On Monday, the Village Board unanimously approved a reduction of 5 percent in the village’s property tax levy request compared with the previous year, as well as an abatement of 5 percent of village taxes.
Northwest Herald: McHenry County joining other officials to sue opioid drugmakers
McHenry County officials will join their counterparts from several other northern Illinois counties in a lawsuit against drugmakers that they claim have helped fuel an opioid epidemic.
The announcement of the lawsuits will come at a 10 a.m. news conference Thursday in the DuPage County Board room.
Daily Herald: Elgin approves 2018 budget with higher sales, hotel taxes
The Elgin City Council unanimously approved the city’s $259 million budget for 2018 and three-year financial plan, which calls for a mix of spending cuts and revenue increases aimed at both residents and nonresidents.
“There’s no new programs,” Councilman John Steffen said. “This is trying to maintain the quality that we have had so far, and people seem to like, in the city.”
Peoria Journal-Star: Pekin City Council corrects error, lowers levy
Correcting an oversight, Pekin’s City Council lowered the amount of property taxes it planned to collect next year in a special meeting Wednesday.
The change could produce a slight decrease in homeowners’ tax bills next year, City Manager Tony Carson said this week.

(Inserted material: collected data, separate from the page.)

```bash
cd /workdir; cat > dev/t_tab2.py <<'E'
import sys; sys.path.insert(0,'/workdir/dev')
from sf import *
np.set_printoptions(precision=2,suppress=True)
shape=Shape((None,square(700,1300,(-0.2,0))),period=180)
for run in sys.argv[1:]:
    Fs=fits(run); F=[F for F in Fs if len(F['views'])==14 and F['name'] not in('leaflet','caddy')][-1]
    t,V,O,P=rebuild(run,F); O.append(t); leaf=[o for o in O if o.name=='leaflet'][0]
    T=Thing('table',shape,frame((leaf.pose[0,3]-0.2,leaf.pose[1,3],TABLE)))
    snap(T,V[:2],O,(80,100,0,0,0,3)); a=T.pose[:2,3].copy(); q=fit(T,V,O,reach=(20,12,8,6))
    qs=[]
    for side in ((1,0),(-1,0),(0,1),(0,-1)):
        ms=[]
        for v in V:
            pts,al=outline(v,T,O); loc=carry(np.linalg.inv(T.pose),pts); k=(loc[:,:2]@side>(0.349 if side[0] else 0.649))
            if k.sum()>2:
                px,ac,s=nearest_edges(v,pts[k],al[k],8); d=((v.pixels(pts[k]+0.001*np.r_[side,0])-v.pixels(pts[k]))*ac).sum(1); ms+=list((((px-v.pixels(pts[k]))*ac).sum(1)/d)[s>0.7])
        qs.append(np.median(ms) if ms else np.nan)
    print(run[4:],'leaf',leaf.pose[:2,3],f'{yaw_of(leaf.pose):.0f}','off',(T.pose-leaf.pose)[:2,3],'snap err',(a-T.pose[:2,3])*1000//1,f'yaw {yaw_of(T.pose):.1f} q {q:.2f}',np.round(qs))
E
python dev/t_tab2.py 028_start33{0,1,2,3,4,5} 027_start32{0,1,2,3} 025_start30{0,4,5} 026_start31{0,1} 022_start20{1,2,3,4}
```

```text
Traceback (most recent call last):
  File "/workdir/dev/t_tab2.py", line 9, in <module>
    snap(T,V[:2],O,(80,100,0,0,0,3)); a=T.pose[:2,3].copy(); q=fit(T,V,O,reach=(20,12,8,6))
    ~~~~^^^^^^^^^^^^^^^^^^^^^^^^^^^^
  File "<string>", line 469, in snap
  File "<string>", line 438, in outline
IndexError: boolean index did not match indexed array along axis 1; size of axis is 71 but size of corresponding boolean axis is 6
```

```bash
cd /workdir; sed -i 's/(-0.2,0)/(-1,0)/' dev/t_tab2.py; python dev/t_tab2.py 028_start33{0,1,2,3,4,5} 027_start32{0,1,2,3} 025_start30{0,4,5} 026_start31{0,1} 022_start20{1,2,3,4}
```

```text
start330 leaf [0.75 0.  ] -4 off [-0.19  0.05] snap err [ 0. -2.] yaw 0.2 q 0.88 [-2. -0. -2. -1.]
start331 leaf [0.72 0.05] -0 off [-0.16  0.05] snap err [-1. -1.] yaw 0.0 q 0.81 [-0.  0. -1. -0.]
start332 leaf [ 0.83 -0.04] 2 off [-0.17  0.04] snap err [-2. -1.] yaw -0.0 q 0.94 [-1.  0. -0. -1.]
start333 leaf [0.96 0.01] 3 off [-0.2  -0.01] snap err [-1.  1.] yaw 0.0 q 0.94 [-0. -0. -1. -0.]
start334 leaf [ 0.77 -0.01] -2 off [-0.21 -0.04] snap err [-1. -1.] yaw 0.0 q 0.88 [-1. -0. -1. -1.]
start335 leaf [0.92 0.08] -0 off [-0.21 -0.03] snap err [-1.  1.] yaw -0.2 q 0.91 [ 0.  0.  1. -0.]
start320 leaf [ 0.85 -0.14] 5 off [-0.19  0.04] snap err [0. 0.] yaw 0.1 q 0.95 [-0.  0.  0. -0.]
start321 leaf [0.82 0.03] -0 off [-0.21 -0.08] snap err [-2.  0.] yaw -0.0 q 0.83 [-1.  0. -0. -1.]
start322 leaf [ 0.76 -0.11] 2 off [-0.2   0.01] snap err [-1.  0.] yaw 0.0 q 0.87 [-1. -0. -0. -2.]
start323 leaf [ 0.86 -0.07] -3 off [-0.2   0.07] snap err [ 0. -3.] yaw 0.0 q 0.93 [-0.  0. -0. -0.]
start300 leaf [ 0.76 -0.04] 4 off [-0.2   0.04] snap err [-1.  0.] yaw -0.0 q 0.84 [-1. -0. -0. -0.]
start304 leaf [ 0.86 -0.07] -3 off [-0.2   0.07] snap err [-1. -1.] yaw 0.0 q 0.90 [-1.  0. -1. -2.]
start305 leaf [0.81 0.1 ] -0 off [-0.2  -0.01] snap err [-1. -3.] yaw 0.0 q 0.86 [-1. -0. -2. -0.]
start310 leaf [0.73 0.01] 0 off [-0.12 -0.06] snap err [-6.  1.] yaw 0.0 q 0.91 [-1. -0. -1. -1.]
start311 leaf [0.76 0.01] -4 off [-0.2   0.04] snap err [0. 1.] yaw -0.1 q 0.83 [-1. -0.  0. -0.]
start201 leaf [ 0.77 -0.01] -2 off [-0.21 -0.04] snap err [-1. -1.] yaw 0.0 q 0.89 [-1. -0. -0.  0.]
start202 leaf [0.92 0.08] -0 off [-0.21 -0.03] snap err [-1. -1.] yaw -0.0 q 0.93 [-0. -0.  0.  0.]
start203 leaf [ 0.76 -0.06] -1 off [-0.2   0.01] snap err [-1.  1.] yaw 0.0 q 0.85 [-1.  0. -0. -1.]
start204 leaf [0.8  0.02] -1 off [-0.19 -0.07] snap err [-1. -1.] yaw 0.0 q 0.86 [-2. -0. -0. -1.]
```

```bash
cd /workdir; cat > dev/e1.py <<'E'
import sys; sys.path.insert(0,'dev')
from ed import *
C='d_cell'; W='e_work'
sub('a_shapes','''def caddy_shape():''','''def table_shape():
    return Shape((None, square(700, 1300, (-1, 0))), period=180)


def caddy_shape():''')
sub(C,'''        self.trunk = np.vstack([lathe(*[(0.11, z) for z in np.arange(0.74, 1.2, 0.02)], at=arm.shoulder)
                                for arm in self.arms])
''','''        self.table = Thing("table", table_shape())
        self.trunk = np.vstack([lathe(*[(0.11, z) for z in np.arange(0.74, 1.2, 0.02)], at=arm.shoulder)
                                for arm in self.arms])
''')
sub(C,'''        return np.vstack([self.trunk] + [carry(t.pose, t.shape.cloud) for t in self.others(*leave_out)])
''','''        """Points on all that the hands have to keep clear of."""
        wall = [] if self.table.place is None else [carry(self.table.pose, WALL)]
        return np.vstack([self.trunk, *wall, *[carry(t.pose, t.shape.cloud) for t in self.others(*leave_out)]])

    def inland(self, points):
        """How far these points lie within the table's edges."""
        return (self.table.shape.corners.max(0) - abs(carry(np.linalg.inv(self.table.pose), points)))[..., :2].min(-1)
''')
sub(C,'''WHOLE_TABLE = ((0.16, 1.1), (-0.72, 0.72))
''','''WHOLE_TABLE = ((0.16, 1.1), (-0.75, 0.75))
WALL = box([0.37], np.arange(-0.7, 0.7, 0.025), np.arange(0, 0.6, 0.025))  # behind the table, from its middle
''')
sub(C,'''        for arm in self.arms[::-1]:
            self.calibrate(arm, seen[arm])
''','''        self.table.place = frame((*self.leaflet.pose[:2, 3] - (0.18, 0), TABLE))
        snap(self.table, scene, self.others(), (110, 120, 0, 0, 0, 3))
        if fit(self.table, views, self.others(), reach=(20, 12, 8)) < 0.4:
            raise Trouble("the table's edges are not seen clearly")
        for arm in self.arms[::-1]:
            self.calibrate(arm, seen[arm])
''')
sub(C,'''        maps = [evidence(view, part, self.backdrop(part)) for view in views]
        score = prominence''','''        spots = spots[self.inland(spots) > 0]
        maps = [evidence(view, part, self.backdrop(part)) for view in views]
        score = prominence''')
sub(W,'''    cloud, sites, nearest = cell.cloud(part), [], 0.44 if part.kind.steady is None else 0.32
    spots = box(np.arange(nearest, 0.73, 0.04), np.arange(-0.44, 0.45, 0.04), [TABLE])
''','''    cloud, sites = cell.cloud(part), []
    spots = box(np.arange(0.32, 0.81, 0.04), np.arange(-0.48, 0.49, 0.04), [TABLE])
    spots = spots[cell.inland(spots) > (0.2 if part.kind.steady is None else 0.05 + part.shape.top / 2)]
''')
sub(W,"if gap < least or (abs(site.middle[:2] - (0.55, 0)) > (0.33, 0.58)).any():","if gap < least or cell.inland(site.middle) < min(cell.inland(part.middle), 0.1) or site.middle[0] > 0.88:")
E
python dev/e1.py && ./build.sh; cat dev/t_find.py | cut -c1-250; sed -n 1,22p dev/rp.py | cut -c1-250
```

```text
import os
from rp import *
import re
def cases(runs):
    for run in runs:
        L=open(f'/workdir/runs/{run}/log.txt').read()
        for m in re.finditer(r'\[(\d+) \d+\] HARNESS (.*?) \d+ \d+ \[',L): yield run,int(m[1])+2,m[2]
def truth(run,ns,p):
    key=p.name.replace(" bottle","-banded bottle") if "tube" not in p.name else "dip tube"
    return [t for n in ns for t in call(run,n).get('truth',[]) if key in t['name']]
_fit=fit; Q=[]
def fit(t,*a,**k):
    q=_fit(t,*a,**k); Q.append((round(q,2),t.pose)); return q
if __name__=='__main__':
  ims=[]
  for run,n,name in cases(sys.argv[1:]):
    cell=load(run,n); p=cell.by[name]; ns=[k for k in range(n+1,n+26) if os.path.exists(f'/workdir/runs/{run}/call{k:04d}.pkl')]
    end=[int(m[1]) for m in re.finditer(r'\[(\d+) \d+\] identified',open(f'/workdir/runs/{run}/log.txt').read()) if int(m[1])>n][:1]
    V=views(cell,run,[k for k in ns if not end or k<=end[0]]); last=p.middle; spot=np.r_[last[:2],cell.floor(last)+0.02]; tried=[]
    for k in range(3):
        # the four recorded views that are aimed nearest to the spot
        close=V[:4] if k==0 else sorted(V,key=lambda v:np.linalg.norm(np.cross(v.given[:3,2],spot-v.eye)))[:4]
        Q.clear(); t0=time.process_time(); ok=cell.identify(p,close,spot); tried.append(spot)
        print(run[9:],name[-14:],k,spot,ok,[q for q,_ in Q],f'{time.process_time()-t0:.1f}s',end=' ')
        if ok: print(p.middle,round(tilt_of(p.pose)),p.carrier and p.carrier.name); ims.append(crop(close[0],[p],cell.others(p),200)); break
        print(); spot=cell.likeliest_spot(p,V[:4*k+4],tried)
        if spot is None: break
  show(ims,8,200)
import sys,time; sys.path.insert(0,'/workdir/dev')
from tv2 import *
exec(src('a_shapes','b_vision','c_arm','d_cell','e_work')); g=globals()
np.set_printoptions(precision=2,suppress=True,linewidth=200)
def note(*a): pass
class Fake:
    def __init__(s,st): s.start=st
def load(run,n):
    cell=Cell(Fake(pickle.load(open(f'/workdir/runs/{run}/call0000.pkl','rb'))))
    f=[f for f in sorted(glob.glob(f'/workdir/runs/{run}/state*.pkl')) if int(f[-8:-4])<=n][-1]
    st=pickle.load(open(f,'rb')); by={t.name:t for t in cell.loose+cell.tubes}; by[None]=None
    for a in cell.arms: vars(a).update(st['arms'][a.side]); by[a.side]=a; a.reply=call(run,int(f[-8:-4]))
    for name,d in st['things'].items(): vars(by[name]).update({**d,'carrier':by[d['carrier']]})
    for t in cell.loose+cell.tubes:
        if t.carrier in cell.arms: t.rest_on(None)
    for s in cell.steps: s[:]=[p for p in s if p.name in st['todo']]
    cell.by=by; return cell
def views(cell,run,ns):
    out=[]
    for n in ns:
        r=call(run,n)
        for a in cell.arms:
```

Bloomington Pantagraph: Council gets 'big picture' of deficit, capital projects
Raising sales, property, utility and fuel taxes and/or making targeted spending cuts to close next fiscal year’s $3 million deficit and selling bonds to pay for up to $74.5 million in capital projects over two years were among some ideas the City Council looked at Wednesday.
“You could offset that deficit by some other new sources of revenues if that is what you would like to do. Or you could remove some programs … to thus create some long-term gains,” interim City Manager Steve Rasmussen told the council during the special work session at which no decisions were made.
State Journal-Register: Developer asks for more TIF money to resume downtown building project
The future of a downtown Springfield historic restoration project already under construction for five years hinges on a nearly $11.3 million financing package narrowly approved Thursday by members of the city’s Economic Development Commission.
Approximately $3.8 million for resumption of major work on the Ferguson, Bateman-Kennedy and Booth buildings at Sixth and Monroe streets would come from a downtown tax increment financing district, including a little more than $1.9 million already committed, almost $1.1 million in new funding and an $800,000 loan from the TIF district. Bank loans would cover much of the remainder.